Германа Буцила готовились расстрелять, и он не противился, по-приятельски сказав руководителю расстрельной бригады: только не стреляйте в мою тень, она ни в чем не виновата, мне бы очень хотелось, чтобы она не разделила моей судьбы. Она не разделит ее до поры, до времени, но пусть уж своей смертью.
У Александра «Табаки» Сигалина была и незаконченная поэма под названием «Перекомплектность», говорившая об общении одноухого швейцара Германа Волочка с латышским радиоприемником. Их общение ни чем не подходило под определение одностороннего: приемник передавал для Волочка симфонические концерты, держал в курсе происходящих в мире событий, а одноухий швейцар общался с ним тем, что его выключал.
Александр Сигалин зачитывал свои поэмы самому себе, и что-то ему нравилось, от чего-то его воротило; ничего не обещающим зимним утром Александр не сдержался и отнес их в одно из издательств.
К его удивлению, их там признали неплохими и, частично напечатав, заплатили «Табаки» Сигалину какие-то деньги. За его невнятное раскодирование вечного.

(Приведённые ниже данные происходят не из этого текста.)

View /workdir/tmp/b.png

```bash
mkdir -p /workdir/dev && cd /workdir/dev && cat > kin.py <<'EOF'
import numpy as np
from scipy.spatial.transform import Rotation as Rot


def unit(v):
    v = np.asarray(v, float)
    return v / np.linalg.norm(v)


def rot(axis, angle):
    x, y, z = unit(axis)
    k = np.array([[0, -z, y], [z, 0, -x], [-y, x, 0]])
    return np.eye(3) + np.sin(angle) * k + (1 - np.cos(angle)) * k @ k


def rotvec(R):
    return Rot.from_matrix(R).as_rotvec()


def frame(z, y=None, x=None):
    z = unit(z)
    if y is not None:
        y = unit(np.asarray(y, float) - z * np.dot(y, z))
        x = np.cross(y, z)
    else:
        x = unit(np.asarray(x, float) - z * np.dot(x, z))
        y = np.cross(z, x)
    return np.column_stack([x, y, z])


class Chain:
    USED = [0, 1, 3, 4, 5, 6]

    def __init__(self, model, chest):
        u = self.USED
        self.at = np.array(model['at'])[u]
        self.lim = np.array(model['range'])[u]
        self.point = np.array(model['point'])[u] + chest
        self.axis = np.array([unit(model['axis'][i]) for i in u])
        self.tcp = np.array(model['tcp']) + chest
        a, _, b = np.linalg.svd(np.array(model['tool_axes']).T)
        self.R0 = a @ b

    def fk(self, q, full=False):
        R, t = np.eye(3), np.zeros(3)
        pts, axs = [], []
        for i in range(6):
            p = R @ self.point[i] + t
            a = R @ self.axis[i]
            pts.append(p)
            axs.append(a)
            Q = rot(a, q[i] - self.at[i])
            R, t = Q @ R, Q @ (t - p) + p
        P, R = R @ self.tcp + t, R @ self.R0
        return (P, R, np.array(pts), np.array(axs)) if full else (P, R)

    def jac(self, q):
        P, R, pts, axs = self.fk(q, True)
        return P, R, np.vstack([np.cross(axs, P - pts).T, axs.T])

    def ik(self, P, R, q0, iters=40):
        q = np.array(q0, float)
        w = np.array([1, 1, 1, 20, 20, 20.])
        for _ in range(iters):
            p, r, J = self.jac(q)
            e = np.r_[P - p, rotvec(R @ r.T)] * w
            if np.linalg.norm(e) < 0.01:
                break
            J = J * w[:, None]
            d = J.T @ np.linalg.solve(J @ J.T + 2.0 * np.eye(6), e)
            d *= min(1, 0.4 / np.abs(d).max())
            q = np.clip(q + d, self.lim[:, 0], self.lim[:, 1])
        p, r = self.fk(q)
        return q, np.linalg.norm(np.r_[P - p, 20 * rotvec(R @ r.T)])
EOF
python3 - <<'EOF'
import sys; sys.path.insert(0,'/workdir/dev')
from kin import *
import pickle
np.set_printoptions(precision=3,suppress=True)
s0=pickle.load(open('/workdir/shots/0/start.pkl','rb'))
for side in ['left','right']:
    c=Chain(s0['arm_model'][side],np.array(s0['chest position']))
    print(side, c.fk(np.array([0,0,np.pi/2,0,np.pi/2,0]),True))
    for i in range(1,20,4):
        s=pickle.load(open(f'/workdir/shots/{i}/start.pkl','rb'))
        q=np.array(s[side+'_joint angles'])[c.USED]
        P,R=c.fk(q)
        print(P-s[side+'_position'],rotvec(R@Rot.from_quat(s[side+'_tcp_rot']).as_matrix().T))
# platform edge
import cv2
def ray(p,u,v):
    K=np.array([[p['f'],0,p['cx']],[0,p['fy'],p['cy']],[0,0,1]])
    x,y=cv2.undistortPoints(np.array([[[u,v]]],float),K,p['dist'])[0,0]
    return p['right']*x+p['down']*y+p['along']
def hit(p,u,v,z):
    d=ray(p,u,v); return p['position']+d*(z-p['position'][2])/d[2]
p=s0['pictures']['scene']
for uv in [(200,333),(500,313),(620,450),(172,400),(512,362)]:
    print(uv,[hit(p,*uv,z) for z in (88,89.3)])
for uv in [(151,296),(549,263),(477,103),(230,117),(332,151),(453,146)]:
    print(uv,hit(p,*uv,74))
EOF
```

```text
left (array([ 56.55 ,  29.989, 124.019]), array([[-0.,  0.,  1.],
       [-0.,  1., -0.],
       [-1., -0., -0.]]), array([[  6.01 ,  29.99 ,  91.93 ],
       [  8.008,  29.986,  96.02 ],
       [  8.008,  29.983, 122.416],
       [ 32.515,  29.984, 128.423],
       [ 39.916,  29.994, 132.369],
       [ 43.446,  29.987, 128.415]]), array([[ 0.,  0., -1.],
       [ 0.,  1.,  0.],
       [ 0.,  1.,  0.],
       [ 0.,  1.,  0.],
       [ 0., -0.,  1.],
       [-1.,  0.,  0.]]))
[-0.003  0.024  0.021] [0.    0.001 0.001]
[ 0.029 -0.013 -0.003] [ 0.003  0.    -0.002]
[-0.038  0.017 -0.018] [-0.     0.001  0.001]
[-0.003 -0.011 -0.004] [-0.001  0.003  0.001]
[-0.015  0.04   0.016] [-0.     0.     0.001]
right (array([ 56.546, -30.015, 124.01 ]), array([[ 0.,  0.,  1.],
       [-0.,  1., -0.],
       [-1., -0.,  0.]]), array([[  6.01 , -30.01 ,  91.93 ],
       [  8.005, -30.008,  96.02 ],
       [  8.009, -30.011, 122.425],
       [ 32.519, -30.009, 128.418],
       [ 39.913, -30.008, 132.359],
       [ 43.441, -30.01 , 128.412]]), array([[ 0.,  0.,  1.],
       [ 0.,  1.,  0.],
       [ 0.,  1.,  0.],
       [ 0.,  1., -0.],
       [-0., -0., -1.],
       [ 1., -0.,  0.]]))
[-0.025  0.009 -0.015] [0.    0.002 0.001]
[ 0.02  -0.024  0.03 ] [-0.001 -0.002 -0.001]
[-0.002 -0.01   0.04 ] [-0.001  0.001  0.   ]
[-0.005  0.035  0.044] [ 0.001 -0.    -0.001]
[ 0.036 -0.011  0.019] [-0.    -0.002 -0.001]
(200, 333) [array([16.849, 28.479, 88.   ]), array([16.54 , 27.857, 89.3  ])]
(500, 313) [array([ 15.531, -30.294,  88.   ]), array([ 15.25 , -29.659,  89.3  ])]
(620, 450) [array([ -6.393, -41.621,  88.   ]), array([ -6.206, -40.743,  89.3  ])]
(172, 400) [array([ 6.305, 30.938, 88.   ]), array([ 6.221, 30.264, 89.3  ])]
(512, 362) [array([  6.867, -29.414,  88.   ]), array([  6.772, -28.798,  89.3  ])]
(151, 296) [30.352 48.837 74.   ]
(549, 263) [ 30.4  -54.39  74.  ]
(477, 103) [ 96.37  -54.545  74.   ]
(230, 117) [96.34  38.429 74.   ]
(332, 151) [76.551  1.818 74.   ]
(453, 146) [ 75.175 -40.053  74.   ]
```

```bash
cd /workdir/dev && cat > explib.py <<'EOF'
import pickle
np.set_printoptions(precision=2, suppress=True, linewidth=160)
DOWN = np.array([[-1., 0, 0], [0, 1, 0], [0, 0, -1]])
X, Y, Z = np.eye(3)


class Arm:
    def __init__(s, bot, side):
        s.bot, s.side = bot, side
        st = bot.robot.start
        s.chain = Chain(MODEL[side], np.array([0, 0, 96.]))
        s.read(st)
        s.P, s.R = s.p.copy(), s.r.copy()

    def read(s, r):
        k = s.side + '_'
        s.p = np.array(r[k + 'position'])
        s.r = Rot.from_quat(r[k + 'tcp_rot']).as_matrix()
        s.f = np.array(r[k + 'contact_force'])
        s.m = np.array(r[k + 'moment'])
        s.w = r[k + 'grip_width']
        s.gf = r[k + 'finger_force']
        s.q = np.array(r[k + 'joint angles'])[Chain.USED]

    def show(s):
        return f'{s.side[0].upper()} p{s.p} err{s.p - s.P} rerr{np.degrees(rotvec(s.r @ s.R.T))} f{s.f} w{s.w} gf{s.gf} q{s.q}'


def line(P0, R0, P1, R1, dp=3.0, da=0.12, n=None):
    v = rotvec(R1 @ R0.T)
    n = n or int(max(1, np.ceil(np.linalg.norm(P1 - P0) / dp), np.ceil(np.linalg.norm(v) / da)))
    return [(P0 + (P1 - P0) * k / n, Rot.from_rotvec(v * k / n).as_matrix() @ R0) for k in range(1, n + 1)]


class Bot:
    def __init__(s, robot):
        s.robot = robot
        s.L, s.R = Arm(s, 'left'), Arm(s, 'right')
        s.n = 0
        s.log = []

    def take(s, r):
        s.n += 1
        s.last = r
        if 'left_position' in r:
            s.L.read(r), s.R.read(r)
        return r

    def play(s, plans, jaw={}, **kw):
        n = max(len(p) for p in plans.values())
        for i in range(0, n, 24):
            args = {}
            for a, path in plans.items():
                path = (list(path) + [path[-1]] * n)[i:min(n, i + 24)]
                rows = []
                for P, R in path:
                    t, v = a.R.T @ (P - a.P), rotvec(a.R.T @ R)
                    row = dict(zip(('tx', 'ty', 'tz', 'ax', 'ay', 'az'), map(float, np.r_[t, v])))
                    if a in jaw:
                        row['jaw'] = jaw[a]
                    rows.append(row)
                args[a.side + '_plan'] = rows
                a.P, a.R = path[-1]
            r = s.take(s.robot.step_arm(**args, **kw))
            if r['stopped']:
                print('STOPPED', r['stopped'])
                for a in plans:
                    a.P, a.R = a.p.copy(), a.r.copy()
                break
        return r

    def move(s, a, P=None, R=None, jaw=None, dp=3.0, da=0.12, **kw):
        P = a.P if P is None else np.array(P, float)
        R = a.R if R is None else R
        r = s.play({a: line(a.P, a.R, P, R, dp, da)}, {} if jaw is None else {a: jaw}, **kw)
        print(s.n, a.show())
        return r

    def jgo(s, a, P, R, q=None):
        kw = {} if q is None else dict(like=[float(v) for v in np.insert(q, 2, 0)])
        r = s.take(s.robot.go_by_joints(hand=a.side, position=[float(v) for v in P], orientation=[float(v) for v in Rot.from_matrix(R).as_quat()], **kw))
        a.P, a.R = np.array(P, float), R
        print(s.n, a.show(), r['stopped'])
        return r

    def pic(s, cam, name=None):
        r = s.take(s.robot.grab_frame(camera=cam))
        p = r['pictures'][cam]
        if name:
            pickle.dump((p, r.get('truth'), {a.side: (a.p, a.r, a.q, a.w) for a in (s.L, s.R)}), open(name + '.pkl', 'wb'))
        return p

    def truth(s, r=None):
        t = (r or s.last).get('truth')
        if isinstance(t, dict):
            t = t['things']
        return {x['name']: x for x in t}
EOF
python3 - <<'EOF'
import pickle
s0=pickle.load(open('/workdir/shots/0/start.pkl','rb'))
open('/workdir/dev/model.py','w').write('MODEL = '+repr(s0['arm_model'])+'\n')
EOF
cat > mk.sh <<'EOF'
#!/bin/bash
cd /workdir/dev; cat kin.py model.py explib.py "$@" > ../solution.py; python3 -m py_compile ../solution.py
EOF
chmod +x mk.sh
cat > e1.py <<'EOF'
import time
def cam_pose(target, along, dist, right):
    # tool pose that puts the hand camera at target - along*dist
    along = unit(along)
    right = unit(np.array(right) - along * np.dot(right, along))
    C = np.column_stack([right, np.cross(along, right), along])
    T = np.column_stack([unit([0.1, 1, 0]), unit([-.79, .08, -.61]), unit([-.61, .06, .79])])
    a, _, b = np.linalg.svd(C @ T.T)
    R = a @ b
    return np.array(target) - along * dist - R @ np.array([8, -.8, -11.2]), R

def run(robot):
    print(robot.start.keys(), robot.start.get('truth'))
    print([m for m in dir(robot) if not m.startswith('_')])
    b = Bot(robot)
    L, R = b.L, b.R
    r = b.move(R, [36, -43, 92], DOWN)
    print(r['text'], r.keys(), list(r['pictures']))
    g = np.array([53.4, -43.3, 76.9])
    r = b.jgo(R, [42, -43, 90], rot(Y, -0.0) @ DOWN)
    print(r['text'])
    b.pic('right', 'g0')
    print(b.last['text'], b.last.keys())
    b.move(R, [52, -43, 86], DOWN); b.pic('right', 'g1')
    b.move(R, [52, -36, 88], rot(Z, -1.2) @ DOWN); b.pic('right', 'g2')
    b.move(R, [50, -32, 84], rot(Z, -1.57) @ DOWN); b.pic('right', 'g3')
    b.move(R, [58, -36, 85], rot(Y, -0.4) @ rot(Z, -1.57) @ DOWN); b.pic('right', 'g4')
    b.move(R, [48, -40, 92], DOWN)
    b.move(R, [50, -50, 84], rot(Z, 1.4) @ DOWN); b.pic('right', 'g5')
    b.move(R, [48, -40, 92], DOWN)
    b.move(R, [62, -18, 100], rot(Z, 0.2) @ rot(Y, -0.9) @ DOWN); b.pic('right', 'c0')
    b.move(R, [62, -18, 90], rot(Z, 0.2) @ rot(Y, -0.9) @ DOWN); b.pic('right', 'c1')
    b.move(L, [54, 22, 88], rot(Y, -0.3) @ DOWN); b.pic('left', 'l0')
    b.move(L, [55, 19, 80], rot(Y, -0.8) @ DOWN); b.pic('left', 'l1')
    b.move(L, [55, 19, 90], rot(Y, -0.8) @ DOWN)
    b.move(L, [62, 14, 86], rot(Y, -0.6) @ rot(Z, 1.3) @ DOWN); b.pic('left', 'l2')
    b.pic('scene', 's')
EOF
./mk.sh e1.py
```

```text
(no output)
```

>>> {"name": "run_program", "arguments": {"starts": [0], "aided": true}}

Восторженно приветствуя навалившееся на него самодовольство, Александр Сигалин отправился с полученными в издательстве деньгами купить себе салатного соуса с паприкой, и на него напали все те же гопники; подпортили отмеченное иллюзорным сиянием лицо, отобрали копеечный гонорар, Александр «Табаки» Сигалин прекрасно понимал, что во всем виноват лишь он сам.
Больше он душой уже не приторговывал.
Кому есть дело до меня, когда я чахну без гитары. Забыв на службе, где мой я. Роняя в пол: «Ну, что за нравы…»; дождливой пятницей проходящего впустую августа 2002-го Александр Сигалин спешно бежал домой: его пронзила мысль и он, забрызгав грязью косолапого влюбленного, сосредоточенно крепившего к ясеню крепкую веревку, пронесся от автобусной остановки до подъезда. Затем, пропечатав паркет двойным натиском мокрых подошв, от входной двери до компьютера; Александр Сигалин включил второй Пентиум, отыскал файлы с поэмами и выбросил их содержимое в корзину.
«Хотите ли вы очистить корзину?».
«Да, хочу».
Ощущая небывалое вдохновение, Александр «Табаки» Сигалин завершил процедуру изгнания.
Изгнания бесов, мешавших ему просто жить, не думая о постоянно разрастающейся ране, рожденной его бесперспективным несогласием с общими устремлениями – Александр Сигалин заканчивал быть творцом. Он ощущал, что внутри у него происходит долгожданное очищение.